Пропагандой безопасного секса, которой в Европе придавали решающее значение, государственные антиспидовские организации практически не занимались. Непонимание того, что мы имеем дело с социальной проблемой, которой наряду с медиками должны заниматься и обществоведы, и желание сохранить монополию на решение всех вопросов СПИДа привели к тому, что страна не сумела выработать продуманную социальную политику в этом вопросе.
Поняв, что с государственной медициной кашу не сваришь, общественность попыталась взять антиспидовскую пропаганду и помощь ВИЧ-инфицированным в собственные руки, создав для этого ряд добровольных общественных фондов и ассоциаций. Но, как и в остальных сферах постсоветской общественной деятельности, антиспидовские некоммерческие организации были разобщены и не всегда достаточно профессиональны, для некоторых людей борьба со СПИДом стала удобной кормушкой.

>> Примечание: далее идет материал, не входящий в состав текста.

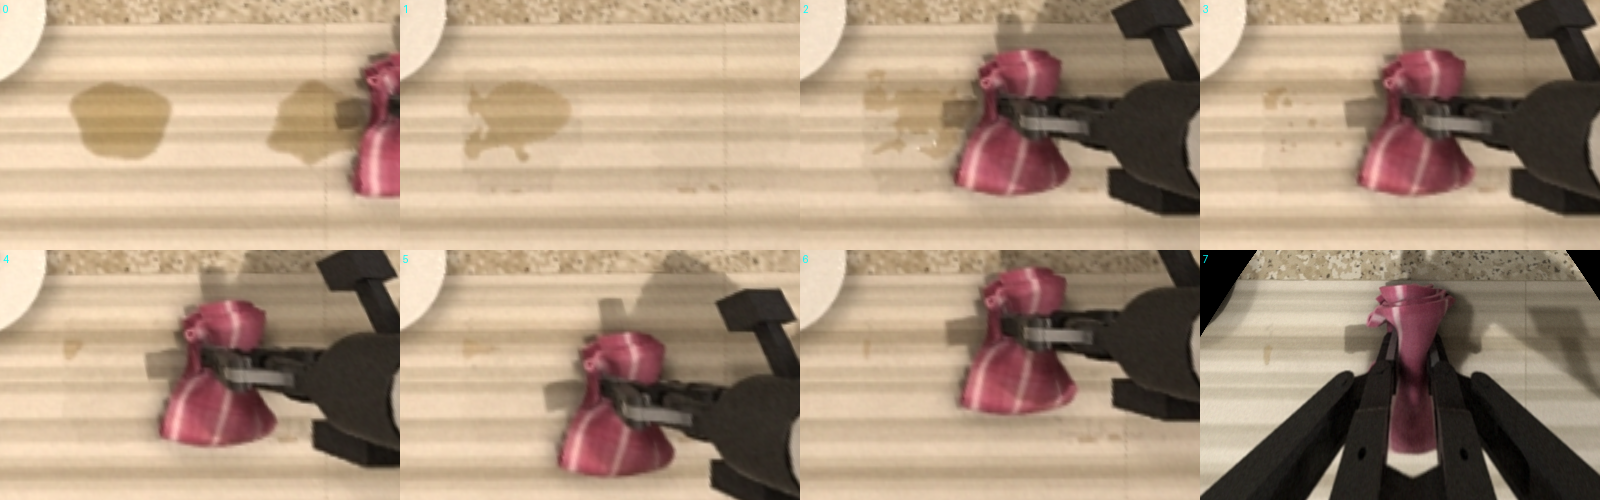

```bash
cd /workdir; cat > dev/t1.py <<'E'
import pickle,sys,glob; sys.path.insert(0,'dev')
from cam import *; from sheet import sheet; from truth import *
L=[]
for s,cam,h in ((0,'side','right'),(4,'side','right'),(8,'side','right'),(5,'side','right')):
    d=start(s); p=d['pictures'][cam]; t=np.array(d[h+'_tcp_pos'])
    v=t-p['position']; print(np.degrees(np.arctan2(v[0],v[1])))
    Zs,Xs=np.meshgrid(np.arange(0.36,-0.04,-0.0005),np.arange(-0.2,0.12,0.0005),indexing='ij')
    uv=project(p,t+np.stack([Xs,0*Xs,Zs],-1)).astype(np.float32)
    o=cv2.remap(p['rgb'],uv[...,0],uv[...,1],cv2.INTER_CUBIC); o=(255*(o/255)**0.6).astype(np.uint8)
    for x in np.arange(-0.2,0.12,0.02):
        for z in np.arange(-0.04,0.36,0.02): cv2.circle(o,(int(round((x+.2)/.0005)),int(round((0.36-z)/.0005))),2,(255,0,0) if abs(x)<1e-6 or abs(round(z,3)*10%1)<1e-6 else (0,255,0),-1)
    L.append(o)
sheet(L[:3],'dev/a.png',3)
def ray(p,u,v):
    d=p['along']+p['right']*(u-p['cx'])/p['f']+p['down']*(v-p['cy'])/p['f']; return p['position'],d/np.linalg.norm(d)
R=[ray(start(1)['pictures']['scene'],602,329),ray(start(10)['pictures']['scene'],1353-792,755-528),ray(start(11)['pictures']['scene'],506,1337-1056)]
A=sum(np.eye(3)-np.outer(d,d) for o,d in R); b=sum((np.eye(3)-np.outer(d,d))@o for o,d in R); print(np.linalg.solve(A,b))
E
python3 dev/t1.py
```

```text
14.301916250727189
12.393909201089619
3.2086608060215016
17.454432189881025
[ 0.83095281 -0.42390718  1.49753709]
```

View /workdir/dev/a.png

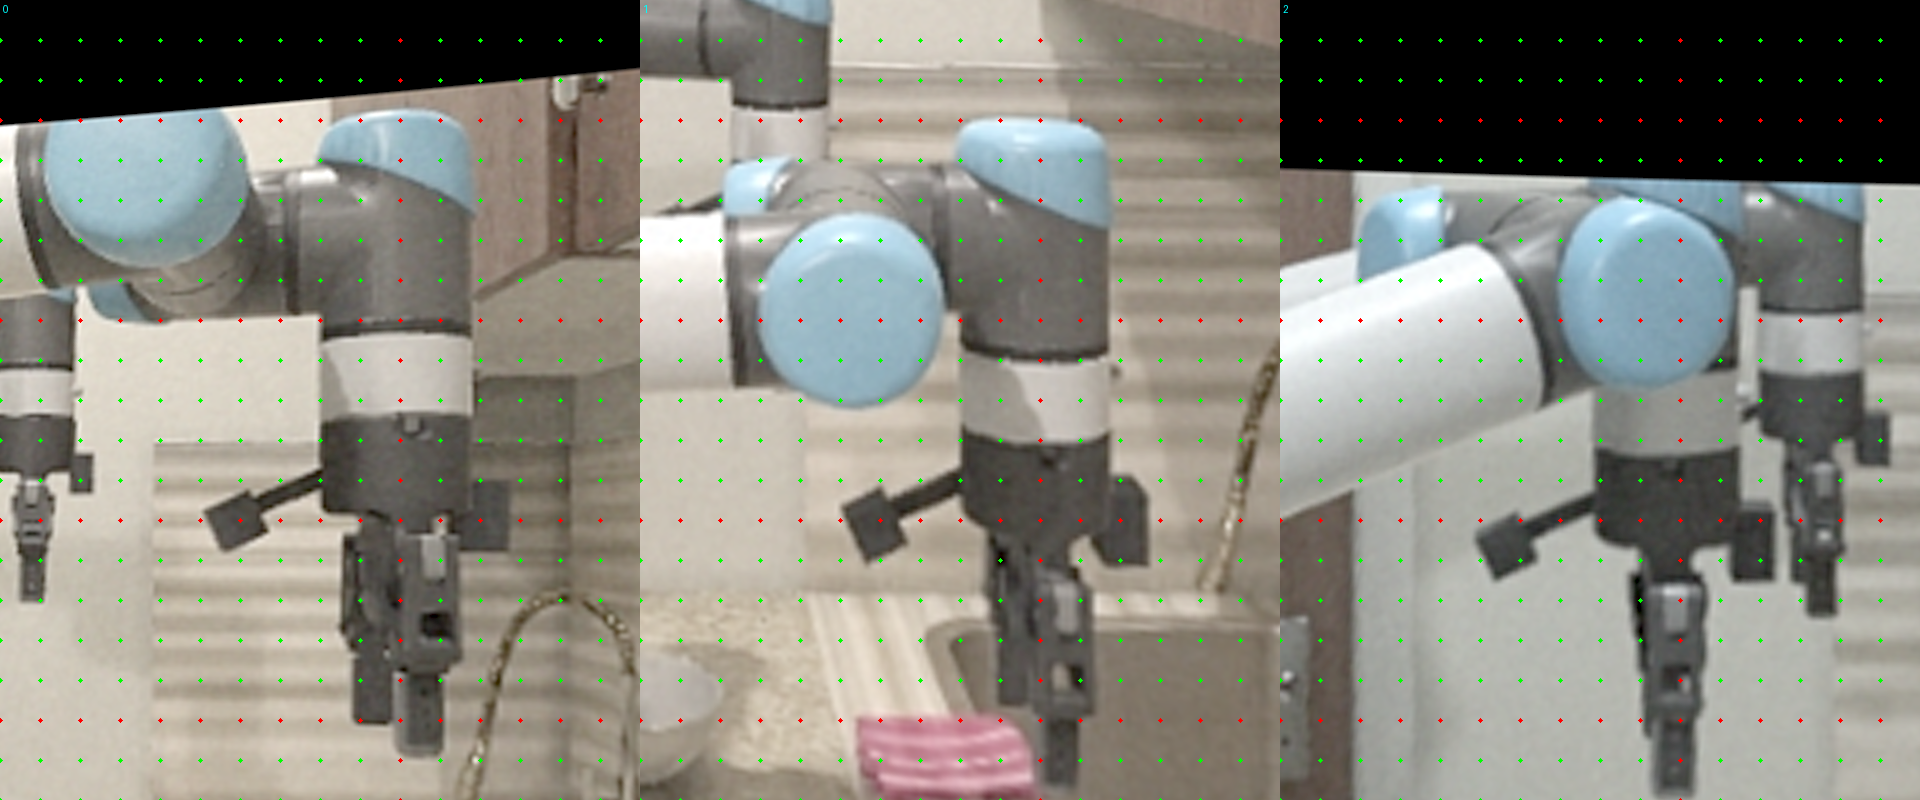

В 1995 г. В. В. Покровский косвенно признал ошибочность прежней стратегии и стал доказывать необходимость «срочно, специальным образом, готовить или переподготавливать кадры, перебрасывая их на профилактику... Нужны люди, способные не только читать лекции студентам, но и соответствующим образом беседовать с гомосексуалистами, проститутками, наркоманами, бродягами». Однако тут же делалась оговорка, что обучать россиян безопасному сексу нужно «в формах, соответствующих традиционным представлениям наших народов, а не заимствованным у других культур» (Покровский, 1995). Где искать эти древние, но вечно живые формы? В боярской думе или крестьянской общине? Или имеются в виду холерные бунты?
В новом столетии ситуация не улучшилась. По официальным данным ООН, в 2007 г. оценочное число людей, живущих с ВИЧ в Восточной Европе и Центральной Азии, увеличилось до 1,5 млн чел.; почти 90% из них живут либо в Российской Федерации (69%), либо в Украине (29%). По оценкам, в 2007 г. число людей, заразившихся ВИЧ в этом регионе, составило 110 тыс., в то время как от СПИДа умерли около 58 тыс. человек. Эпидемия ВИЧ в Российской Федерации, самая крупная на данный момент в этом регионе, продолжает нарастать.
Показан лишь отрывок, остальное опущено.